As the tax world awaits a decision in the Maryland digital advertising tax cases, more state lawmakers are proposing their own iterations. Several states have focused on social media specifically, functioning as a per-user “data extraction” tax. While others mirror the Maryland approach but with refinements that may make the new tax regime less susceptible to taxpayer challenges.
Law 360: Neb. Social Media Tax Plan Faces Pushback From Biz Groups
Nebraska’s proposed tax on social media companies based on how many customers they have in the state would lead to protracted legal challenges and would hurt the state and the companies themselves, business groups and others told lawmakers Wednesday.
Groups including the Council on State Taxation, which represents multistate businesses, told the Nebraska Legislature’s Revenue Committee that the excise tax proposed in L.D. 1025 would hamper the state administratively and financially.
Tax Analysts: Illinois Budget Proposes Social Media Fee, Pauses Data Center Break
Illinois’s recently introduced budget proposal would impose a fee on social media companies that collect user data, while pausing a tax credit program for data centers.
To generate approximately $200 million in estimated revenue for fiscal 2027, Pritzker’s budget plan proposes a “social media platform fee” on social media companies that “collect consumer data and sell to third-party buyers.” Revenue from the fee would be directed to the general funds to support K–12 education, according to the budget plan.
The fee would be based on the number of monthly active Illinois users whose data the platforms collect and would be levied at the following rates:
- 10 cents per active user, per month, if the company has 100,000 to 500,000 users;
- $40,000 plus 25 cents per user, per month, if the company has 500,001 to 1 million active users; and
- $165,000 plus 50 cents per user, per month, if the company has more than 1 million users.
Chicago recently adopted a similar tax on social media companies, levied at a rate of 50 cents per active user on platforms with more than 100,000 users. The tax took effect January 1.
Tax Analysts: Chicago’s New Social Media Amusement Tax: A Novel Local Levy
Chicago has enacted a first-of-its-kind social media amusement tax (SMAT), effective January 1, marking a significant and controversial expansion of municipal taxing authority into the digital economy.
Additional Commentary:
- Andrew Appleby (Tennessee), Data Extraction Taxes, 79 Tax Law. ___ (2026)

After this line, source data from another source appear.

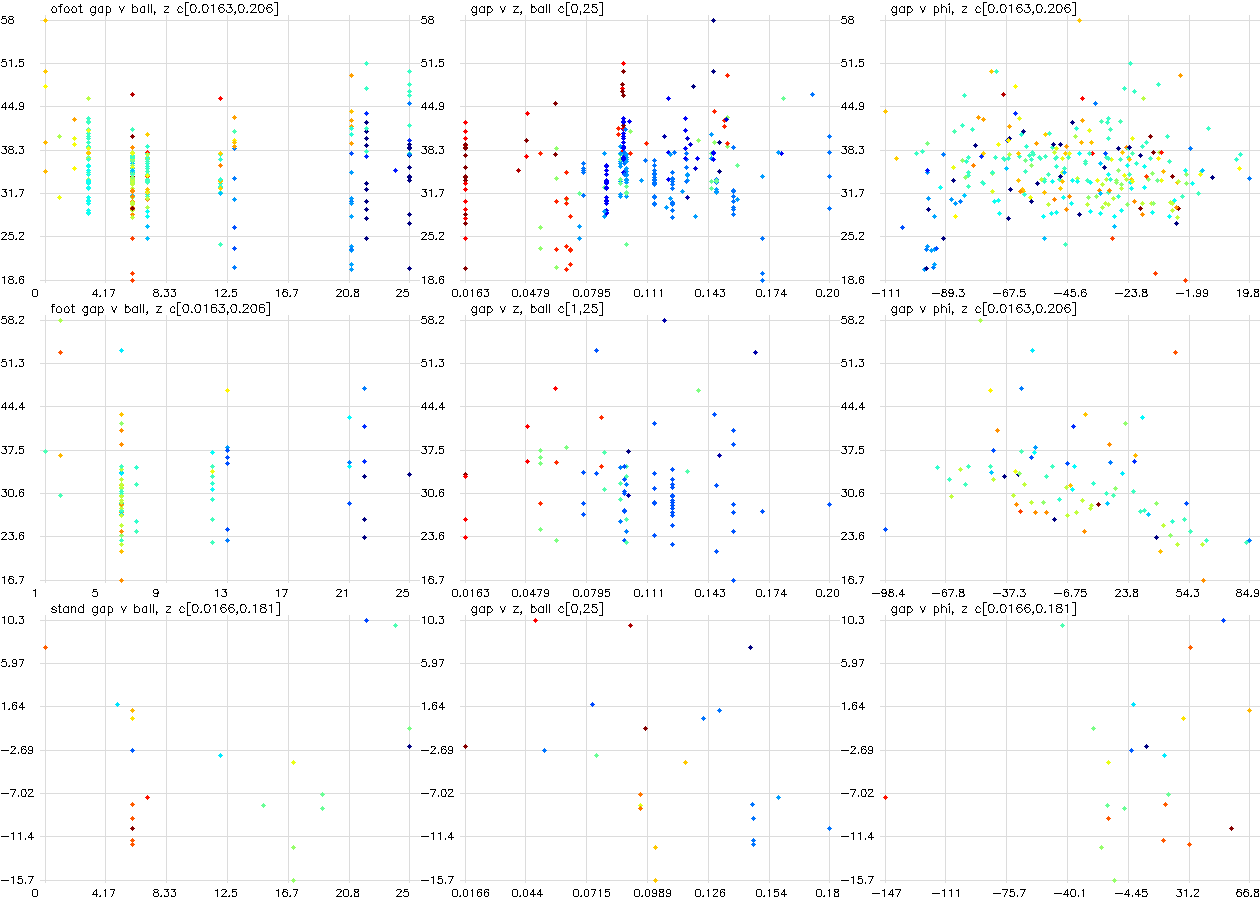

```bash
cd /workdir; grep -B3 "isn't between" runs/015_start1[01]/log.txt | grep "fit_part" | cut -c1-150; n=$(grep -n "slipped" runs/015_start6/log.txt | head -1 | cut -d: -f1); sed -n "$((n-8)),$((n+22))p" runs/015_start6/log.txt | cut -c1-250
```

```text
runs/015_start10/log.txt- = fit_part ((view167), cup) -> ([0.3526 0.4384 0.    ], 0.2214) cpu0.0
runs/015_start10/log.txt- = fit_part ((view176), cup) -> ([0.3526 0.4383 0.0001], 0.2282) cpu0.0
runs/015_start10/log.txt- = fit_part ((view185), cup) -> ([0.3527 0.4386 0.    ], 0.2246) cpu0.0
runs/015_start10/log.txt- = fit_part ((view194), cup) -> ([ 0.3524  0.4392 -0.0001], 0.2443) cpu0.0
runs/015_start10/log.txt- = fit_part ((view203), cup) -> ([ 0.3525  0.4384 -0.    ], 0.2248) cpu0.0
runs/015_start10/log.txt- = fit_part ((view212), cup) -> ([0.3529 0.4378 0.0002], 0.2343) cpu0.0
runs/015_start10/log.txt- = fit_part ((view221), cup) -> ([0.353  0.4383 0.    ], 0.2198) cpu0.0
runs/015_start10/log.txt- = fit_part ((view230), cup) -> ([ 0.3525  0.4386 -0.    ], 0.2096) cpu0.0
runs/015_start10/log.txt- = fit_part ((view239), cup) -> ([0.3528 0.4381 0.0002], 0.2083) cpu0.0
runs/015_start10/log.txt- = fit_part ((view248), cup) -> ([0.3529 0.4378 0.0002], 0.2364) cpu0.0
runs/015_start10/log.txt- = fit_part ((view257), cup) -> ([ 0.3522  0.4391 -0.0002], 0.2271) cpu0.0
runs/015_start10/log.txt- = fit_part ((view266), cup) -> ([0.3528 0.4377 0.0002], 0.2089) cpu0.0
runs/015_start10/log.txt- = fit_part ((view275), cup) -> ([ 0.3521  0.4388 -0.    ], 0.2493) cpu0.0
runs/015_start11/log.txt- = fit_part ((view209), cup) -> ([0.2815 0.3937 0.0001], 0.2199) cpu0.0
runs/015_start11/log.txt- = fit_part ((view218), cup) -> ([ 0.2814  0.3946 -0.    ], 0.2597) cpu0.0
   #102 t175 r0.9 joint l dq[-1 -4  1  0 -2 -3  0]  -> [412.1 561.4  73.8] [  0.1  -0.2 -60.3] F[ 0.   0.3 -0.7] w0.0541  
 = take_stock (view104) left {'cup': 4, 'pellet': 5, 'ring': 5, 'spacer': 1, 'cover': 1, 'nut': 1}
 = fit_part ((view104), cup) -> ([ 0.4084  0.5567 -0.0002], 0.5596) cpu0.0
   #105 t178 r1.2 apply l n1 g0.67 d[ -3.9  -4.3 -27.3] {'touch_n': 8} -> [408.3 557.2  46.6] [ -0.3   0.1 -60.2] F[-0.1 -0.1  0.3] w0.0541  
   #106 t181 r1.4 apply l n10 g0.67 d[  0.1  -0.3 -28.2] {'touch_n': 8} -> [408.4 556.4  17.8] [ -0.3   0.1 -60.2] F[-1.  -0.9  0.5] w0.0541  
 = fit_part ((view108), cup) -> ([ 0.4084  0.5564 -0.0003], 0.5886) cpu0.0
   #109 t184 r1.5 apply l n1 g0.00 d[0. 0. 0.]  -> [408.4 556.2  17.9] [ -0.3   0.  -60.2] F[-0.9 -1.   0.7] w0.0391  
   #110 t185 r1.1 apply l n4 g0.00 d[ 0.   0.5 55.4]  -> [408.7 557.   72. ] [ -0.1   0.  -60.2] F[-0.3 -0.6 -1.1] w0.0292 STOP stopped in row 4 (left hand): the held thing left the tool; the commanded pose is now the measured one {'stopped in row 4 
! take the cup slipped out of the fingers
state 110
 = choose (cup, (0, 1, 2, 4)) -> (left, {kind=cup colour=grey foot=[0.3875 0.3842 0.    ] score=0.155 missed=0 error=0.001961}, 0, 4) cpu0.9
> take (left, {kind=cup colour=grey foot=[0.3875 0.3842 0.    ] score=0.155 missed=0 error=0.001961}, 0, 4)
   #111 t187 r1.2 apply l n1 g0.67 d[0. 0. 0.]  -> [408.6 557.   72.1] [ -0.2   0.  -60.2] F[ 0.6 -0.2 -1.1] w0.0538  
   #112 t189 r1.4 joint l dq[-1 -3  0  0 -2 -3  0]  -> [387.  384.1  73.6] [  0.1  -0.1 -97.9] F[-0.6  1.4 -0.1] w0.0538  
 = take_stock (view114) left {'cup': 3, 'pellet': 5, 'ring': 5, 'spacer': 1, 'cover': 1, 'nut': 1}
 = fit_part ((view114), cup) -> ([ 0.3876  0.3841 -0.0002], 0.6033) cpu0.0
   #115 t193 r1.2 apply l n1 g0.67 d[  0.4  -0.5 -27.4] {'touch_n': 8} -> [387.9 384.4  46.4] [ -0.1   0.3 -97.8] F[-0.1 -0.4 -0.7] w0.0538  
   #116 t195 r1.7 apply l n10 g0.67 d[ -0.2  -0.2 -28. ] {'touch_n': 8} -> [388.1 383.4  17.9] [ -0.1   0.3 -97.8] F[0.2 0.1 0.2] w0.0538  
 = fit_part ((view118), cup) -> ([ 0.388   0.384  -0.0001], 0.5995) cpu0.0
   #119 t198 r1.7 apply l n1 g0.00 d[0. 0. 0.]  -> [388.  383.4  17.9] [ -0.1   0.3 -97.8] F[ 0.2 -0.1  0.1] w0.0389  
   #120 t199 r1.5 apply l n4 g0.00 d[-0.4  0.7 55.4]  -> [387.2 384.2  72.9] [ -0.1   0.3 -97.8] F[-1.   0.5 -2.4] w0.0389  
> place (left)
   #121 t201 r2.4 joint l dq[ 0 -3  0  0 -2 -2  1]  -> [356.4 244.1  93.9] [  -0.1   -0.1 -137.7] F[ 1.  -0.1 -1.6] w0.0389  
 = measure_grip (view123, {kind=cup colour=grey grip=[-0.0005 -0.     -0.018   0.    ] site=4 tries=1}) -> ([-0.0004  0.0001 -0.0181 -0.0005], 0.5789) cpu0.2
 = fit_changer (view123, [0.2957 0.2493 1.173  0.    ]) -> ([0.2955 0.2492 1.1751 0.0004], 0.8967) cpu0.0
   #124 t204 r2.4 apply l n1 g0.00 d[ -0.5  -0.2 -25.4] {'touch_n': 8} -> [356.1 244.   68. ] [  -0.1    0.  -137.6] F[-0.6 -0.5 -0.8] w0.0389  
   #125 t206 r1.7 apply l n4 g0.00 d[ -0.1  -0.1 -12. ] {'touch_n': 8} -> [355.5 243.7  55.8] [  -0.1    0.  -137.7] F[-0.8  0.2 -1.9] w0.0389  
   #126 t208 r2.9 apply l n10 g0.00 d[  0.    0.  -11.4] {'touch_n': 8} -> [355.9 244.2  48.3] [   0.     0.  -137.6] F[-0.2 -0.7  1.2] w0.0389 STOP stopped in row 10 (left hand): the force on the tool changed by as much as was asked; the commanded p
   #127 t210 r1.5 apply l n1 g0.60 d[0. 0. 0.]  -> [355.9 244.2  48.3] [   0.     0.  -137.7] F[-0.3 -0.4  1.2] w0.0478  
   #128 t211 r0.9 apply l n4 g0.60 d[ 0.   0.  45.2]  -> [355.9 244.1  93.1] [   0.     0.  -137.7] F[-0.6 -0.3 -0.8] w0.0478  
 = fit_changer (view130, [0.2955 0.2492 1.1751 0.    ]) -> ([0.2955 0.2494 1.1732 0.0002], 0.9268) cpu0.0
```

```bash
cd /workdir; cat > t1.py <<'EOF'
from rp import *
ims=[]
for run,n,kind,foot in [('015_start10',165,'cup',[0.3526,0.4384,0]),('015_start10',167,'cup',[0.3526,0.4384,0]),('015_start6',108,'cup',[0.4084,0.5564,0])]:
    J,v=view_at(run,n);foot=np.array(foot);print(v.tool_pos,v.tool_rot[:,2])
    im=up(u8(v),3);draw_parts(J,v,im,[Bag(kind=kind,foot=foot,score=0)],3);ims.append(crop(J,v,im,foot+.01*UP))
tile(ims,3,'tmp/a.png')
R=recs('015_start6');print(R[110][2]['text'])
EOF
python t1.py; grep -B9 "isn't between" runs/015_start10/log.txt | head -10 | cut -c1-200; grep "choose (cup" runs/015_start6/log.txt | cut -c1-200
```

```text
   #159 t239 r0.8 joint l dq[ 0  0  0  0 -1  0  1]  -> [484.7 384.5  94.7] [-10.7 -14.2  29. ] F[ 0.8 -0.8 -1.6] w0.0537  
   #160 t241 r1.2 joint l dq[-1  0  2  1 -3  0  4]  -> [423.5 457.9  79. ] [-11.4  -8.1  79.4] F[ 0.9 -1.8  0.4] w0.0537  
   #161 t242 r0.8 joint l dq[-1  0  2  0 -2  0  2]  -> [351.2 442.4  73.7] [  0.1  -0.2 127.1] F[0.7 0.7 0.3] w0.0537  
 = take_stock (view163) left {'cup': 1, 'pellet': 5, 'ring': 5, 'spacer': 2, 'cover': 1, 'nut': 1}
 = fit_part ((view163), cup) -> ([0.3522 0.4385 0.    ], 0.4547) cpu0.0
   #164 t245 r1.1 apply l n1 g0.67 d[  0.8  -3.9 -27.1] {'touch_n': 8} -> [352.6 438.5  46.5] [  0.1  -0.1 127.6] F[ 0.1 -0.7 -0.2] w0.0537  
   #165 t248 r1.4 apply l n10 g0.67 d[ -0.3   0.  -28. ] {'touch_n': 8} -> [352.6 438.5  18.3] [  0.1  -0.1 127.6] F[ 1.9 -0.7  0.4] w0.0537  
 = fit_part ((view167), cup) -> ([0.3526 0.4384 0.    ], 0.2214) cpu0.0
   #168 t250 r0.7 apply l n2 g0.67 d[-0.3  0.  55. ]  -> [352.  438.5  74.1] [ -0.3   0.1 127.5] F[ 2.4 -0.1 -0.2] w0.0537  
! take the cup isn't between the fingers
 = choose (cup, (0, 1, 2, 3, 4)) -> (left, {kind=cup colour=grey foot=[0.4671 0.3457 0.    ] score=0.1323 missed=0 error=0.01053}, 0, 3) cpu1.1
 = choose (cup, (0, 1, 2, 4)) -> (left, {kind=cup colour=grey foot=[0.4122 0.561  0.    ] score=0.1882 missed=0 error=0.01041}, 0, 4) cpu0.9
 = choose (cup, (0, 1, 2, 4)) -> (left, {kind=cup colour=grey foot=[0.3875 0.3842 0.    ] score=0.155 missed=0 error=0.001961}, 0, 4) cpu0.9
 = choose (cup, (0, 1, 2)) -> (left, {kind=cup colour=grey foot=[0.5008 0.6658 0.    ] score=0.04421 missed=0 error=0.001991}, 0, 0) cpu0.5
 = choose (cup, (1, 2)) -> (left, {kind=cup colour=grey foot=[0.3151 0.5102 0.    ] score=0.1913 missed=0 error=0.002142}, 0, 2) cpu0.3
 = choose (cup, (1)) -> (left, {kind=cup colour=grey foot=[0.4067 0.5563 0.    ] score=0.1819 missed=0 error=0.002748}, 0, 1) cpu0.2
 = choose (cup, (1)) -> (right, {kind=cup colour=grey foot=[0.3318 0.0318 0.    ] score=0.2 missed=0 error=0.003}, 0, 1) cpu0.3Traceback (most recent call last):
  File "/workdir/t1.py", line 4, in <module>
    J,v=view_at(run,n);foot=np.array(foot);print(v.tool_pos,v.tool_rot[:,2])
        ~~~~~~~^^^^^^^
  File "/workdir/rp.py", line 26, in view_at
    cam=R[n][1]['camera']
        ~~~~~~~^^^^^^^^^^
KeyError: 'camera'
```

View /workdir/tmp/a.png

- Young Ran (Christine) Kim (Cardozo) & Darien Shanske (UC-Davis), State Digital Services Taxes: A Good and Permissible Idea (Despite What You Might Have Heard), 98 Notre Dame L. Rev. 741 (2022)
- Andrew Appleby, Subnational Digital Services Taxation, 81 Md. L. Rev. 1 (2021)
- Walter Hellerstein (Georgia) & Andrew D. Appleby, The Internet Tax Freedom Act at 25, 107 Tax Notes State 7 (2023)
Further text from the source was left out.